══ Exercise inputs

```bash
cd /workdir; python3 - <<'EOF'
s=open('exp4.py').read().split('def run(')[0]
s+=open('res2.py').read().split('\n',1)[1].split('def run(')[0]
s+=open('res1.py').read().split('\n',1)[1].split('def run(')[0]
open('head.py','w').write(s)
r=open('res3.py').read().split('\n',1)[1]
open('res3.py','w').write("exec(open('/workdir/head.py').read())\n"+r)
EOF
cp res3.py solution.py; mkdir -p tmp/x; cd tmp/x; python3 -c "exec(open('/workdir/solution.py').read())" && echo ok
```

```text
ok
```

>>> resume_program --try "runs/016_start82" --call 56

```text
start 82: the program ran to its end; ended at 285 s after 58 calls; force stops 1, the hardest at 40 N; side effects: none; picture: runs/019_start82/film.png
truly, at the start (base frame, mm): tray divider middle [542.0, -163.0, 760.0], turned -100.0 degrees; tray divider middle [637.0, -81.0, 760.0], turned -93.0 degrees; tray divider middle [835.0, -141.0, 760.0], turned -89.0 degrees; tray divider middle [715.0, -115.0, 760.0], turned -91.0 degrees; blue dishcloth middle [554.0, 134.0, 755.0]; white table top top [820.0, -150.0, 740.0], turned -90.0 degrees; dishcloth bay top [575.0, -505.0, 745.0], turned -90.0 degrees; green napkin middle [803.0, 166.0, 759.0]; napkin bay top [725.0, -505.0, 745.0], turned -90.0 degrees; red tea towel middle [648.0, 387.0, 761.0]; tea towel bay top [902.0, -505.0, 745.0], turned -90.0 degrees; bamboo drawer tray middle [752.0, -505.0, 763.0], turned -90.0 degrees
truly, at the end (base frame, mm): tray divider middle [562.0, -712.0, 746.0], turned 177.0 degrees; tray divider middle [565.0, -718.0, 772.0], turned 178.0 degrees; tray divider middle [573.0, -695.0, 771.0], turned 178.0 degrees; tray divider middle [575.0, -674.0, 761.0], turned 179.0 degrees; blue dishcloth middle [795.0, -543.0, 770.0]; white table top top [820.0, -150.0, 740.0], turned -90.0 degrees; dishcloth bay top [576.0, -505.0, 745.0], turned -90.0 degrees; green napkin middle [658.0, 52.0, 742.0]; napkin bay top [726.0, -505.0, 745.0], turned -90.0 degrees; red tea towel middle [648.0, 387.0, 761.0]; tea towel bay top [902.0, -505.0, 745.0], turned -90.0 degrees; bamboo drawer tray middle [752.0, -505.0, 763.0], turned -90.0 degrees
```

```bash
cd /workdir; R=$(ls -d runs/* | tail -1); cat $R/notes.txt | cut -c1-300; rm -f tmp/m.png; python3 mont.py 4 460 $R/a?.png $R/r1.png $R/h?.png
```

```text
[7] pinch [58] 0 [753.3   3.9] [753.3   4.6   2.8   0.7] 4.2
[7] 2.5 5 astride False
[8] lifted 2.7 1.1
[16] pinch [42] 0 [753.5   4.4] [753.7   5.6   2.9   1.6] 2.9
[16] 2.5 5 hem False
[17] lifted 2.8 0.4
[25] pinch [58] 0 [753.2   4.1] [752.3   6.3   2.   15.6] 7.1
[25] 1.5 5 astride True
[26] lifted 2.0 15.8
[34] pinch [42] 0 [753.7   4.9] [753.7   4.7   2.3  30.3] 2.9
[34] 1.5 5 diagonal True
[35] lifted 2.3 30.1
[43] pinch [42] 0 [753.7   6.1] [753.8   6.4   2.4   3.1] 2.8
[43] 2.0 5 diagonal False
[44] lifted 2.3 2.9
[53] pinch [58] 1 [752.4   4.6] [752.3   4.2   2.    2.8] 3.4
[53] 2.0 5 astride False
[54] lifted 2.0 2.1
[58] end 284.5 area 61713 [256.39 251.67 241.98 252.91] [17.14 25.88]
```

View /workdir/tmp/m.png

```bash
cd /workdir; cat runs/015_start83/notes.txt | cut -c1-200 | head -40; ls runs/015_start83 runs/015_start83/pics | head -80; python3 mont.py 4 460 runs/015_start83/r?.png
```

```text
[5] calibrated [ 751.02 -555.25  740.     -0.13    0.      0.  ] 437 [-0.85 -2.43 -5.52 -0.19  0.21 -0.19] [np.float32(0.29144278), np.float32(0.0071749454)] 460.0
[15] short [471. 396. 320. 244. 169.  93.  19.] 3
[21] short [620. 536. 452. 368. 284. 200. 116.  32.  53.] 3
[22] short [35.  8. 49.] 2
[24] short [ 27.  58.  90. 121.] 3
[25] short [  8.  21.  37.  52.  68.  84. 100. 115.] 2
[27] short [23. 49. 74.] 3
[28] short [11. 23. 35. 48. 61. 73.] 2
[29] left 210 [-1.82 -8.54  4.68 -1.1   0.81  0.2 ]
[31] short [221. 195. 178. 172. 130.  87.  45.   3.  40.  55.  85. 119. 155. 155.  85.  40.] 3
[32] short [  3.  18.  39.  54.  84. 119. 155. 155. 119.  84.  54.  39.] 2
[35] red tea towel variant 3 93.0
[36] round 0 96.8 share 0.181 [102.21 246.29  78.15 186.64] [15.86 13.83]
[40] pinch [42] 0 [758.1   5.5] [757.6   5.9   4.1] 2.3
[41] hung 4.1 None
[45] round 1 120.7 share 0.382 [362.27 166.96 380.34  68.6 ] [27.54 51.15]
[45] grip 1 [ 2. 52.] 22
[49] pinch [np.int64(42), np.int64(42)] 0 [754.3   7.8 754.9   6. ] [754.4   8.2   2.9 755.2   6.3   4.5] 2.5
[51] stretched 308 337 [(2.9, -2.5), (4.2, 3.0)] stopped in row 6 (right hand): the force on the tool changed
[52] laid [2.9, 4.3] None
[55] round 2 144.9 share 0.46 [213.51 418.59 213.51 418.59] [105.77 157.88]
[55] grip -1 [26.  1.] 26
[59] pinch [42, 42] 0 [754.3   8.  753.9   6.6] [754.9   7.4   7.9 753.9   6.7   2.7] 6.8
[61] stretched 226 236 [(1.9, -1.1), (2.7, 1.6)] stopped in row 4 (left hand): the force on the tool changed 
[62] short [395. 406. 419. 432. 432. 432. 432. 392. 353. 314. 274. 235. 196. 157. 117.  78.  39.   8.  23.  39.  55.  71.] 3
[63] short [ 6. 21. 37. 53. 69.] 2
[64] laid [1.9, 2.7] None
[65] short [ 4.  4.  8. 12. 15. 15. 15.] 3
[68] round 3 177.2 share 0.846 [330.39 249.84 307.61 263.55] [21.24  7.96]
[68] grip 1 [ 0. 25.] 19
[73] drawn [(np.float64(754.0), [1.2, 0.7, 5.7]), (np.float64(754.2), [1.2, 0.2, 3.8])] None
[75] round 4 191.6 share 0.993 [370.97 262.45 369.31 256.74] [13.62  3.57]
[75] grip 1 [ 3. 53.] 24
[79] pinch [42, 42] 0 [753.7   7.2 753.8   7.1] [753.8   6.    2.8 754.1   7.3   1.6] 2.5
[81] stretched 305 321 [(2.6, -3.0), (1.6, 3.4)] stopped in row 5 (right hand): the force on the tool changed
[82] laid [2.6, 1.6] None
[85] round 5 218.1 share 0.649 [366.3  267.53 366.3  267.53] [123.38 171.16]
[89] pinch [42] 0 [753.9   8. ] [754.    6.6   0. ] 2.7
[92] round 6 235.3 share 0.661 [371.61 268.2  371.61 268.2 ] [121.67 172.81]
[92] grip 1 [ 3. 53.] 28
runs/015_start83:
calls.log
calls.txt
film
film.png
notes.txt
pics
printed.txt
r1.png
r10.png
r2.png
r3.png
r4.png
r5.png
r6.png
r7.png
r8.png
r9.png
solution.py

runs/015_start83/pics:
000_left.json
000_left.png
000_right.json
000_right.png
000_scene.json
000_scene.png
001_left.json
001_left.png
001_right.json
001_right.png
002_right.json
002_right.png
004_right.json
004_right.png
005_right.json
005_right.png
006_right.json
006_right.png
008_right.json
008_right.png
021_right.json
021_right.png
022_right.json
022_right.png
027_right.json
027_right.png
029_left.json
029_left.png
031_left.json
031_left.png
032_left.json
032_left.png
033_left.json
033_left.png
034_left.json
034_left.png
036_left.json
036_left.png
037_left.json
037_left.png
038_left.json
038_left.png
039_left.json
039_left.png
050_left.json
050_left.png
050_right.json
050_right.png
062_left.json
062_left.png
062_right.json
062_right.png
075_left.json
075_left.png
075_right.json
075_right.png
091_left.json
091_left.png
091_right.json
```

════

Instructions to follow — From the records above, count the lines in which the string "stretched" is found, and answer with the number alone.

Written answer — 3